Clinical features and basic mechanisms of quinidine-induced arrhythmias.

Quinidine therapy is one of the most common causes of the acquired long QT syndrome and the morphologically distinctive tachyarrhythmia torsade de pointes. Clinical data from our institution and others have revealed a number of characteristic features: quinidine plasma concentrations are generally low, marked QRS prolongation is absent, hypokalemia is frequent and abrupt heart rate slowing just before the initiation of a paroxysm is almost invariable. The lack of correlation between plasma quinidine concentrations and this adverse drug effect raises the possibility either that external factors (for example, hypokalemia) modulate the response to quinidine in vivo or that one or more unmeasured active metabolites play a role. Therefore, the effect of alterations in extracellular potassium and stimulation rate on the electrophysiologic effects of quinidine were examined in canine Purkinje fibers. It was found that a form of triggered automaticity, early afterdepolarizations, is reliably produced in the presence of quinidine when extracellular potassium is lowered and the stimulation rate is slowed.

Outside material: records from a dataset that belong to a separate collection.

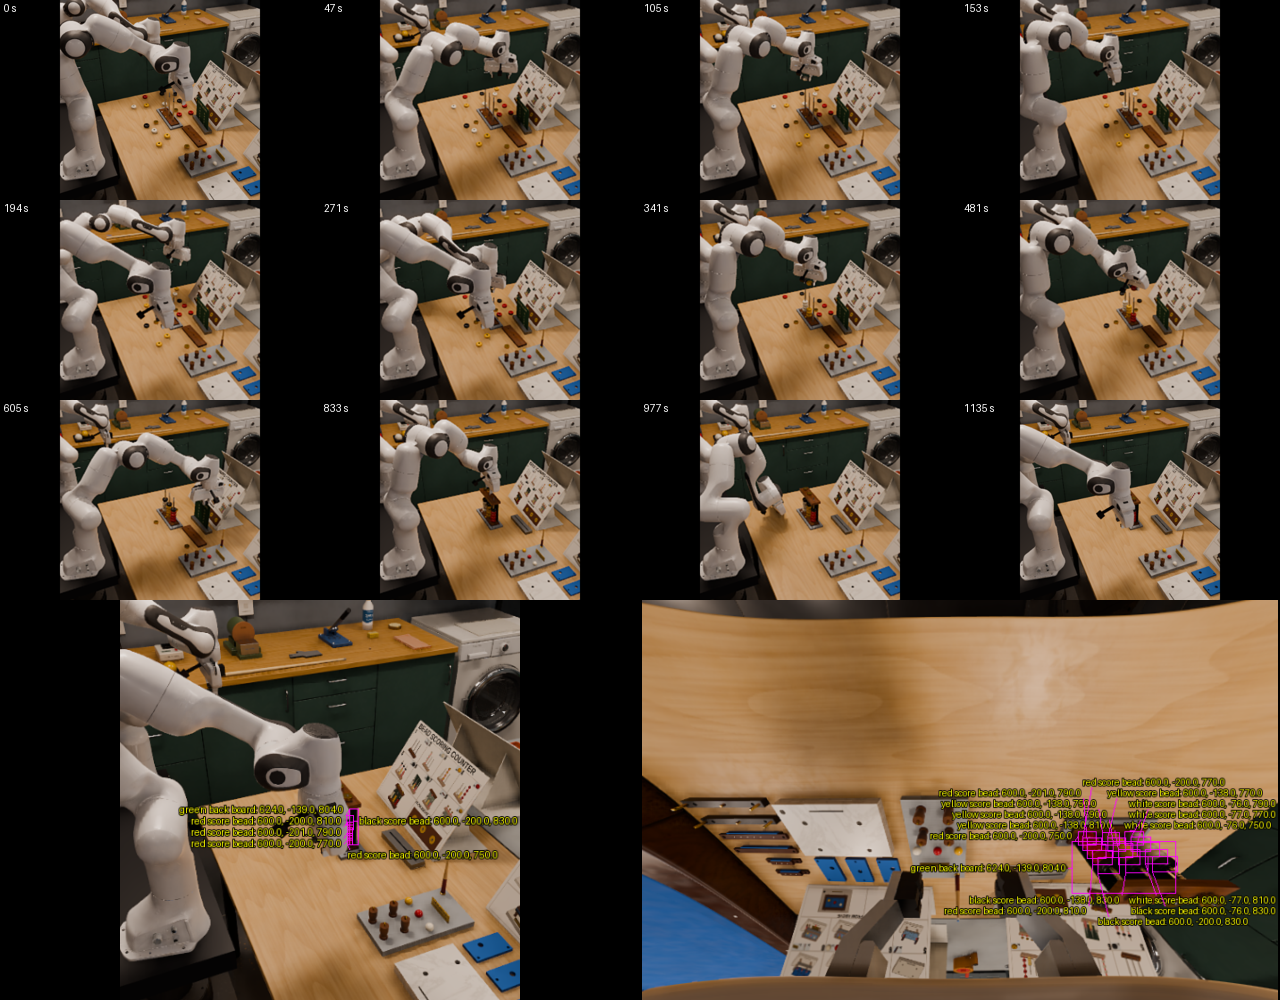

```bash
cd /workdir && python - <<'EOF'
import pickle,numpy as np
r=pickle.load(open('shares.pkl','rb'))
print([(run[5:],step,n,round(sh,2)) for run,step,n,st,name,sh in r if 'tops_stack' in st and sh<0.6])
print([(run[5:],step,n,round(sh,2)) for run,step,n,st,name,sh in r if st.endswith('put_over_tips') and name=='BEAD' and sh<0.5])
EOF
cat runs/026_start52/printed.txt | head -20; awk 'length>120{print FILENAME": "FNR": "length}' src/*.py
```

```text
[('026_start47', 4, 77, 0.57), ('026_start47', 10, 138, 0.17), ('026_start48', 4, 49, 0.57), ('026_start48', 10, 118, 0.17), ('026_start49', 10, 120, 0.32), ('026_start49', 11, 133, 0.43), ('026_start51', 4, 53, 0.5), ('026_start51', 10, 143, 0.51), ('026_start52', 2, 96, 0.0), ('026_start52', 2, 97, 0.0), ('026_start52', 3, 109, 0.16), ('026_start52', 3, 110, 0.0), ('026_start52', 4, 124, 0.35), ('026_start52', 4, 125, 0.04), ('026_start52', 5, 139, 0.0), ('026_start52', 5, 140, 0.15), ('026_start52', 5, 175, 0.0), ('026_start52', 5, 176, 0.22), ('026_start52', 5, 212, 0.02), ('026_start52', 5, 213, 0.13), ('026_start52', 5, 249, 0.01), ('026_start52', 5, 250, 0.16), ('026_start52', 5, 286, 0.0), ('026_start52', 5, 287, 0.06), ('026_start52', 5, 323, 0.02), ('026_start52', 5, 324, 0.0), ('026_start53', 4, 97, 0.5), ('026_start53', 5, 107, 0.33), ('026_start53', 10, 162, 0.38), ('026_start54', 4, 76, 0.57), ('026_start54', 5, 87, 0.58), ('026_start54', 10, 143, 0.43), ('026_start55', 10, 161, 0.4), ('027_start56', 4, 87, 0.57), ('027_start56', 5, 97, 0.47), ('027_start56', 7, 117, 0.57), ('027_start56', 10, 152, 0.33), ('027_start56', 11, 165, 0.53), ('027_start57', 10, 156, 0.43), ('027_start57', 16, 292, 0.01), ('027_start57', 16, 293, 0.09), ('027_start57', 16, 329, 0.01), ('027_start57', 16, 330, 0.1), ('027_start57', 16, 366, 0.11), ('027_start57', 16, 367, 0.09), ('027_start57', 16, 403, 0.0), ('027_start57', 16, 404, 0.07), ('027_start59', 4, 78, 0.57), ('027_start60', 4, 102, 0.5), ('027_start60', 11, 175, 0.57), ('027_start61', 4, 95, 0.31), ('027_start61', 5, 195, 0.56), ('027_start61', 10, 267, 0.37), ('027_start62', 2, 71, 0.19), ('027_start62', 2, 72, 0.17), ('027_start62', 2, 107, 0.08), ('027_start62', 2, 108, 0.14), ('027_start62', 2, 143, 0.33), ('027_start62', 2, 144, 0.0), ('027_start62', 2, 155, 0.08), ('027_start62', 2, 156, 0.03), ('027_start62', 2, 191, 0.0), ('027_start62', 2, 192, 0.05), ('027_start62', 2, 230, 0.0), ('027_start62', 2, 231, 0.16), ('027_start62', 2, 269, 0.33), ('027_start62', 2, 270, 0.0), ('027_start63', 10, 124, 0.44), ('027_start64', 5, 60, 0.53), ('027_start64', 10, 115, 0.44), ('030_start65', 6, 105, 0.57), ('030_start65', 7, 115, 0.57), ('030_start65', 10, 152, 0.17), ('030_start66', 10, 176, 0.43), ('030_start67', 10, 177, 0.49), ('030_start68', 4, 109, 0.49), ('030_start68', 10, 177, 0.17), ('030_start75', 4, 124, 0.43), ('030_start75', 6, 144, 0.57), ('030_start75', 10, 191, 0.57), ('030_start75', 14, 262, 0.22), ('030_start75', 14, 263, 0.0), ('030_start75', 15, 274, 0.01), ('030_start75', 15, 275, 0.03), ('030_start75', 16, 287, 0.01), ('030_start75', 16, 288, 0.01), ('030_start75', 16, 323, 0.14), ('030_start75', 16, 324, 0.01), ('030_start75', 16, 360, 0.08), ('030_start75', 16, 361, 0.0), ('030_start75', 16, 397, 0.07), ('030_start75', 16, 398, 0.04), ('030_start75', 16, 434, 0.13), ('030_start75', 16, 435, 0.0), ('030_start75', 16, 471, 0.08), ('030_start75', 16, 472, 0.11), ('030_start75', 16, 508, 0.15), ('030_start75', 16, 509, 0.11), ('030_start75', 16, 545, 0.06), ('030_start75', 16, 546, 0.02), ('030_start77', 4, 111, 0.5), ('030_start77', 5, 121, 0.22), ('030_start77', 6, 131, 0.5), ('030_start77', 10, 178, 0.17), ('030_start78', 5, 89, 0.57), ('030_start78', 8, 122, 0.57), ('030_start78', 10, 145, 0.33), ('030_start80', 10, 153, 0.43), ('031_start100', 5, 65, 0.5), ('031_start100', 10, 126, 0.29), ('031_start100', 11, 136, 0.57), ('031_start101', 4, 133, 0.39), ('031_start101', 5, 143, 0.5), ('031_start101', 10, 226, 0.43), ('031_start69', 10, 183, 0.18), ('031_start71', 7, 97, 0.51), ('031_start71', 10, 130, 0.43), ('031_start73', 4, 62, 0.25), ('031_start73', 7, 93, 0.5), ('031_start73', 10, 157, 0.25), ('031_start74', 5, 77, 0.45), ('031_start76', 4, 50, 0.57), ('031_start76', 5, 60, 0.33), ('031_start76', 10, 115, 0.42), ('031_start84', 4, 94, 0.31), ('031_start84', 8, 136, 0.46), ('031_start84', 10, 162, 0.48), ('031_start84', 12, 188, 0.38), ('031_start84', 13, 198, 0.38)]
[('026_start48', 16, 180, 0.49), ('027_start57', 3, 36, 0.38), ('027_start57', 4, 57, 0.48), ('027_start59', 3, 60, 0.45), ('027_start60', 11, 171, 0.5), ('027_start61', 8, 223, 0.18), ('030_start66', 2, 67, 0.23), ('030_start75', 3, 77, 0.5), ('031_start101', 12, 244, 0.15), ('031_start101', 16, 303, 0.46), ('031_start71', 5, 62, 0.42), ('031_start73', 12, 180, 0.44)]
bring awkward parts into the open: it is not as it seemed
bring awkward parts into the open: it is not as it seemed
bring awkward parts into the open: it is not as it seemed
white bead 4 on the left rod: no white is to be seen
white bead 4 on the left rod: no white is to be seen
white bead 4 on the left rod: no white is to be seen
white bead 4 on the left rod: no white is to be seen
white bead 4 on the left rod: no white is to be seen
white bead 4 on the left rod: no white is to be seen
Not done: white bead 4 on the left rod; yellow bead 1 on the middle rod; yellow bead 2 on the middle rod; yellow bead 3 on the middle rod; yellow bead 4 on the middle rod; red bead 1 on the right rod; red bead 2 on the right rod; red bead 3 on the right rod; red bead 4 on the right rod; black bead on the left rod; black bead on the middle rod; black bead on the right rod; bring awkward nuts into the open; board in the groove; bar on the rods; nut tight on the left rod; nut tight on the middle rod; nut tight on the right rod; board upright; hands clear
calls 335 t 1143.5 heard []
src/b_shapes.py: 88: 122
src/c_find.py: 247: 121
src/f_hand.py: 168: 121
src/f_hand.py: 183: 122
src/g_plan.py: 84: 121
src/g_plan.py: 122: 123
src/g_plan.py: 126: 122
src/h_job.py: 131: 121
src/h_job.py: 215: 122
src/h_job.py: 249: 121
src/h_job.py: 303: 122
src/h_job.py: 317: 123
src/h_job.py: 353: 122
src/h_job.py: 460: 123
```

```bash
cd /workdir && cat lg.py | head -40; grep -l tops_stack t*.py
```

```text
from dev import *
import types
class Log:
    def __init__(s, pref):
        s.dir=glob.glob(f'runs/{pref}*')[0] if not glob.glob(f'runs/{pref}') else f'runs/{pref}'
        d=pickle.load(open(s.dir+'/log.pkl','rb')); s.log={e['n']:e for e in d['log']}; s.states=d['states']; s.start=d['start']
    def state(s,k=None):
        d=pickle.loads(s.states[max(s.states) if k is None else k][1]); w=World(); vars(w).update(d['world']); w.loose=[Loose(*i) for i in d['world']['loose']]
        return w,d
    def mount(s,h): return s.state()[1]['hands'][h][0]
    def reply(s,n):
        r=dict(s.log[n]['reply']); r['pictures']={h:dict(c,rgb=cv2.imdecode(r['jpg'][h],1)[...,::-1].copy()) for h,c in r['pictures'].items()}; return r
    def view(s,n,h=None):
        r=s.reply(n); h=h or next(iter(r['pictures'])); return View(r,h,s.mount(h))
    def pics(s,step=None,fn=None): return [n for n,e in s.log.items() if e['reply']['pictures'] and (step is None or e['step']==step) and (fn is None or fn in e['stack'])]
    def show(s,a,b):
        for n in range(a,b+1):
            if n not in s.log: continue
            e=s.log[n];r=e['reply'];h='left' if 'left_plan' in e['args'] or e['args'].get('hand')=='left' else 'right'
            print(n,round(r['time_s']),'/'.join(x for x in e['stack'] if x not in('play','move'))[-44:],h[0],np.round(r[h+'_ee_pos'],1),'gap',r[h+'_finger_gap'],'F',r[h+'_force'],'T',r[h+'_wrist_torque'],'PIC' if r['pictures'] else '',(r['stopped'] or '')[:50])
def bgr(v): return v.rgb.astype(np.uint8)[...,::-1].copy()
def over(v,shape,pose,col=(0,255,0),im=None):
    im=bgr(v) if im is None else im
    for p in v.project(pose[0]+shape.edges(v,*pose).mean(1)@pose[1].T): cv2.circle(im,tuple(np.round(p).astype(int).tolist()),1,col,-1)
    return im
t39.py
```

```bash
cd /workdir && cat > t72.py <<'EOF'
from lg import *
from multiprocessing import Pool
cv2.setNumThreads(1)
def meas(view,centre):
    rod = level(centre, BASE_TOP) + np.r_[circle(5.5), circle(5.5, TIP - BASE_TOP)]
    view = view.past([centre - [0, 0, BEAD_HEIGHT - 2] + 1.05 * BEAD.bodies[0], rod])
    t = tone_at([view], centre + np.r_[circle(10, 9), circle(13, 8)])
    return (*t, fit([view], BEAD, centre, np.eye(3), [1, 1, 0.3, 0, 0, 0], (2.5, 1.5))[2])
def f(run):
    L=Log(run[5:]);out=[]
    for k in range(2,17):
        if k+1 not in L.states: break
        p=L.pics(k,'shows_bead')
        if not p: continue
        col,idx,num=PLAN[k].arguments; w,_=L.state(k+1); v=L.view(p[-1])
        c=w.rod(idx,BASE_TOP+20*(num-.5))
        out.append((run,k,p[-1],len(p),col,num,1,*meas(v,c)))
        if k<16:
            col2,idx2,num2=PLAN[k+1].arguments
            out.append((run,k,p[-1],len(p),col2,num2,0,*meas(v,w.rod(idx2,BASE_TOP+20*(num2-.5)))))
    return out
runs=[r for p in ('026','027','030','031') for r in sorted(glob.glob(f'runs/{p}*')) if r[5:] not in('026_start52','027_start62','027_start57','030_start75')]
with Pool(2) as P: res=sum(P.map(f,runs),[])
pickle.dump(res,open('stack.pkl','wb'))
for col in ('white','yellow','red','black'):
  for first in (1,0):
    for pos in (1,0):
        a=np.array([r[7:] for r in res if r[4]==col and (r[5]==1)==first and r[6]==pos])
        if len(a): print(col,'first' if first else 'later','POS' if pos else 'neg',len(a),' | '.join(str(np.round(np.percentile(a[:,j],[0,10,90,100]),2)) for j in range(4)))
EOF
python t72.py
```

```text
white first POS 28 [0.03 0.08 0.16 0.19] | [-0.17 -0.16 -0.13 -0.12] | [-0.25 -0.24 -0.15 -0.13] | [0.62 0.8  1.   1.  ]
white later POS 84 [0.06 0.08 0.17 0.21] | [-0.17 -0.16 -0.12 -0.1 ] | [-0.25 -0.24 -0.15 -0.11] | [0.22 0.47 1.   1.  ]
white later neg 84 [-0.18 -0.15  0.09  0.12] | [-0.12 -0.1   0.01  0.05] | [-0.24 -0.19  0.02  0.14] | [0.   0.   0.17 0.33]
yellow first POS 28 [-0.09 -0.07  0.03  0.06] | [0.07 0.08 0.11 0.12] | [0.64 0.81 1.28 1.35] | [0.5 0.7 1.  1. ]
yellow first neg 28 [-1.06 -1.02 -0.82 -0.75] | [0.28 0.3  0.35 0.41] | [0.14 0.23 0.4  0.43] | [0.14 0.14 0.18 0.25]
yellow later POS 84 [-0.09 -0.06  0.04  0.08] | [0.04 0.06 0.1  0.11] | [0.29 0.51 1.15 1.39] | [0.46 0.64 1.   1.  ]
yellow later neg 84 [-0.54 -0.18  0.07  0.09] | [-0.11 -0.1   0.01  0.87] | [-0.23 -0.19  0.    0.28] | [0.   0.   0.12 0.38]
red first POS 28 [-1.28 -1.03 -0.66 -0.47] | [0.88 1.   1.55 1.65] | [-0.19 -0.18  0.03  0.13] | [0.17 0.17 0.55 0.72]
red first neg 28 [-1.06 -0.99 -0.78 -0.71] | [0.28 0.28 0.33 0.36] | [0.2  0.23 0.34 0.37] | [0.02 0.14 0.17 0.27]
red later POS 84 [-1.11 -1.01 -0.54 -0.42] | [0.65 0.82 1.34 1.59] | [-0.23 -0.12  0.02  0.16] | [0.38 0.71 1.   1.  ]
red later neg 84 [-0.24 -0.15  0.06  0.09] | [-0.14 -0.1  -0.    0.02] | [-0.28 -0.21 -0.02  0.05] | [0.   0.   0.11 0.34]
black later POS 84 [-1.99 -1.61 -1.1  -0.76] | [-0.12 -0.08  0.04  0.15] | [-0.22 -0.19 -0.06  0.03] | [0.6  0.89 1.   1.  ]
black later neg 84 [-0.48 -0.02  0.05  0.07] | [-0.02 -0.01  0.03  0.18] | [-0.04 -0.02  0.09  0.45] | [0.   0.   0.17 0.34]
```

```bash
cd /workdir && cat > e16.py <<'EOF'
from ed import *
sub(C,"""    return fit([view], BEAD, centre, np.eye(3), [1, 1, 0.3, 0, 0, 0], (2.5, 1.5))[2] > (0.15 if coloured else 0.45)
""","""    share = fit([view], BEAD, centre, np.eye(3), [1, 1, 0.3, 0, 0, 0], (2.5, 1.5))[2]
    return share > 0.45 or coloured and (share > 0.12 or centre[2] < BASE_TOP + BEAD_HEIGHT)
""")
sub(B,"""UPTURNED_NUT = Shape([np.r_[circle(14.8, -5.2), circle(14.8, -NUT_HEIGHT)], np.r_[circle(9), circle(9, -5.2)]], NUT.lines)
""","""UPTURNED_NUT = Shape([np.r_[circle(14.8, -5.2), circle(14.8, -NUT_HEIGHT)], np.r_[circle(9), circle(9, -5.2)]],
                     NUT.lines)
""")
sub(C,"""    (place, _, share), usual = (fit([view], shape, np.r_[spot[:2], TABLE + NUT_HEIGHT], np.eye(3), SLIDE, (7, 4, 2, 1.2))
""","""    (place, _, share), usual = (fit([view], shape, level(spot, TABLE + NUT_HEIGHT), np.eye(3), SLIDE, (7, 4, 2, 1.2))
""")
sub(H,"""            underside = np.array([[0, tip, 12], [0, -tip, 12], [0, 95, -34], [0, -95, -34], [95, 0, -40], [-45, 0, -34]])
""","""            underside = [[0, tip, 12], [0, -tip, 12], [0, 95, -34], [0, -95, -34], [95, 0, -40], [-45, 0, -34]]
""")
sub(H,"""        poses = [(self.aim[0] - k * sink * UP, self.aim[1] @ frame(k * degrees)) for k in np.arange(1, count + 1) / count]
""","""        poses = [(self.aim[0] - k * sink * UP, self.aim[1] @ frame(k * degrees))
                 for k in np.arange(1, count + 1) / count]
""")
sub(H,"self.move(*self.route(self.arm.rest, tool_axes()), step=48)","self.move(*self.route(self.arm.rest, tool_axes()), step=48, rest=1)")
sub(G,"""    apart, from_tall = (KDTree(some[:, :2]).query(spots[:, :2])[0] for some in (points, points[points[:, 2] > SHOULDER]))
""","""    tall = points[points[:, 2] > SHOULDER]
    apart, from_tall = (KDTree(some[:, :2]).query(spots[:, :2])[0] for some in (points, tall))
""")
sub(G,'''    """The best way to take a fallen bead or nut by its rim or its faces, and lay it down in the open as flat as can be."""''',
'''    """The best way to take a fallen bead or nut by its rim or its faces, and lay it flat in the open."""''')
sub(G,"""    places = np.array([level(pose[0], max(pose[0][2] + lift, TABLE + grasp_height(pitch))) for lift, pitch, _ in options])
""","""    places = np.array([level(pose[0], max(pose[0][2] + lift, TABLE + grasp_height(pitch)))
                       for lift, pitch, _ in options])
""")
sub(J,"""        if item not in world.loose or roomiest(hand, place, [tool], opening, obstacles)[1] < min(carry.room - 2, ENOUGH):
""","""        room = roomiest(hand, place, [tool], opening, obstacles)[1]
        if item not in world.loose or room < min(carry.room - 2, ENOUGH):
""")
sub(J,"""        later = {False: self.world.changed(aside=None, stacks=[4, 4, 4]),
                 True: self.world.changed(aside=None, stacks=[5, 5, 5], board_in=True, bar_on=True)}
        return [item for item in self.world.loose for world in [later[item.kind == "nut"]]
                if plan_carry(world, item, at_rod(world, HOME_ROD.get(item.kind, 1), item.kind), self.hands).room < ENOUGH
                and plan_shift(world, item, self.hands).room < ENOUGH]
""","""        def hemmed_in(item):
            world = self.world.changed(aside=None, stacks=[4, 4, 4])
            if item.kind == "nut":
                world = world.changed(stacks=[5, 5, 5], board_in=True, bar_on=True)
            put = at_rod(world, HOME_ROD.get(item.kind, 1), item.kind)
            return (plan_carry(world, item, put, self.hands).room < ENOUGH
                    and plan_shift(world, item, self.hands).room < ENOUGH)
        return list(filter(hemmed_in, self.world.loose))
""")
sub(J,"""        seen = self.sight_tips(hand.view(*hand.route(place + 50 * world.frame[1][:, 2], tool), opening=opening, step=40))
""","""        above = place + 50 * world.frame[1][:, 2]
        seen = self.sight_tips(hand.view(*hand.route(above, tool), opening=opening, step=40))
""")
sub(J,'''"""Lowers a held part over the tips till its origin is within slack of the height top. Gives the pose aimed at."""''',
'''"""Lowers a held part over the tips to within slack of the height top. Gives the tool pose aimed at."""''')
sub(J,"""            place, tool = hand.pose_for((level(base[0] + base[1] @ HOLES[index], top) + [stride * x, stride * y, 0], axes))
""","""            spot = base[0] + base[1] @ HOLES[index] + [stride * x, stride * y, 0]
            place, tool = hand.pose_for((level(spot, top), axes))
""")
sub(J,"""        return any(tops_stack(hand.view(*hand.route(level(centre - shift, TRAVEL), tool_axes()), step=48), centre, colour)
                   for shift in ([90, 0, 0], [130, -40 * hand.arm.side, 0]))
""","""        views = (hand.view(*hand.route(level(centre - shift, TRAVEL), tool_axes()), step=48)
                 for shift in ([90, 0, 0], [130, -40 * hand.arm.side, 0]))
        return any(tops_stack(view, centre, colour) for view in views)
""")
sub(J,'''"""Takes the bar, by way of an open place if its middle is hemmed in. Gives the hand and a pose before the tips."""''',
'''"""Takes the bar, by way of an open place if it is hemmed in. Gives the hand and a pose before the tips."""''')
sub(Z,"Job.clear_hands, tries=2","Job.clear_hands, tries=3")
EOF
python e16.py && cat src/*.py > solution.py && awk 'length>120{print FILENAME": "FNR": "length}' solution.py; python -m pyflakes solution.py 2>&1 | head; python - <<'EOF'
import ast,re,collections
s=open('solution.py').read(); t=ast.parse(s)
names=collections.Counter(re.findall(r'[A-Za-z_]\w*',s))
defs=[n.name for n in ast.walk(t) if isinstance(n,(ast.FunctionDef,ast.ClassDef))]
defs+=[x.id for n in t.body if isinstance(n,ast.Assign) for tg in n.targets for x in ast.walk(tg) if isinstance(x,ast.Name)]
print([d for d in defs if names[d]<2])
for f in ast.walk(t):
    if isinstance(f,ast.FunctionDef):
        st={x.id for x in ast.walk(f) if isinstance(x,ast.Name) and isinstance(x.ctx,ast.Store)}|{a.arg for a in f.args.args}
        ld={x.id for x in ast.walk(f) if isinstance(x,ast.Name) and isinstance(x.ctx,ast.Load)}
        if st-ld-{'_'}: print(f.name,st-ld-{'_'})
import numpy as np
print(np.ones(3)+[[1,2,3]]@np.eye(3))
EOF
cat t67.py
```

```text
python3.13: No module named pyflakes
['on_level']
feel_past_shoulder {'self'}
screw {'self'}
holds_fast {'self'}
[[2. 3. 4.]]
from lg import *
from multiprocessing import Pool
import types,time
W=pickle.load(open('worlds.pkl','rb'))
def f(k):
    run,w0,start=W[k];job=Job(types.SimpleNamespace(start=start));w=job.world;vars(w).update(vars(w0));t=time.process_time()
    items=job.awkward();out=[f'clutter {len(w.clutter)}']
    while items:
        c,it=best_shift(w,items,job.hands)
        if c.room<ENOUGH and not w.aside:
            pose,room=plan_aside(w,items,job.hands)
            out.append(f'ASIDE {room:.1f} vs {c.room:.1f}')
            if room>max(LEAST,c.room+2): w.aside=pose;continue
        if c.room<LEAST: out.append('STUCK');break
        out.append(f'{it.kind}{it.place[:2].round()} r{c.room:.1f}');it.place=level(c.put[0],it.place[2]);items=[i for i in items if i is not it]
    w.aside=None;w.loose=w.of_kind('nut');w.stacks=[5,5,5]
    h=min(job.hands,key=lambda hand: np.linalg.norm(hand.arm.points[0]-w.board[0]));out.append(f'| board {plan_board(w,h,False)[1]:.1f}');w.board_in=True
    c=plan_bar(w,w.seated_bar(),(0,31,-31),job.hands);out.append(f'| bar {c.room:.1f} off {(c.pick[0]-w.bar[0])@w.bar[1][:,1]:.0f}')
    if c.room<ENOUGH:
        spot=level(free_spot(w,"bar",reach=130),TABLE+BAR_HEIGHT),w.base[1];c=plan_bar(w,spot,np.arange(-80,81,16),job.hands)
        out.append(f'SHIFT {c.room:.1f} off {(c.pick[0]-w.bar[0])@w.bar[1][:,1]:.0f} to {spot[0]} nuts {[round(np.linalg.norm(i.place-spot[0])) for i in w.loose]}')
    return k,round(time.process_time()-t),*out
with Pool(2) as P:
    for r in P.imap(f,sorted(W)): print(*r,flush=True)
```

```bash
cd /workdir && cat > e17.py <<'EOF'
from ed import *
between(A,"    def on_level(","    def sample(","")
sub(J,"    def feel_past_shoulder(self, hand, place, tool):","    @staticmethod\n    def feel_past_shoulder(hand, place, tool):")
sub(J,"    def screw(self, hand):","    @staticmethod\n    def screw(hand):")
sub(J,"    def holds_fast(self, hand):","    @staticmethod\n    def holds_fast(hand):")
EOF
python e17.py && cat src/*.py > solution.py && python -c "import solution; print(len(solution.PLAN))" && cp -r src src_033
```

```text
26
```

More recently, the effects of a number of quinidine metabolites, as well as the commonly found impurity dihydroquinidine, were characterized in canine Purkinje fibers in a similar fashion. Although quinidine was the most potent of the substances tested, both dihydroquinidine and 3-hydroxyquinidine prolonged action potential and produced early afterdepolarizations as did quinidine at long cycle lengths. Quinidine-induced torsade de pointes is a potentially lethal adverse drug effect, occurring in 1 to 3% of patients. Hypokalemia and slow heart rates are commonly observed in a clinical setting and, in the tissue bath, quinidine and several of its metabolites induce abnormal automatic behavior when extracellular potassium is lowered and stimulation rate is slowed.(ABSTRACT TRUNCATED AT 250 WORDS)[1]

References

  1. Clinical features and basic mechanisms of quinidine-induced arrhythmias. Roden, D.M., Thompson, K.A., Hoffman, B.F., Woosley, R.L. J. Am. Coll. Cardiol. (1986) [Pubmed]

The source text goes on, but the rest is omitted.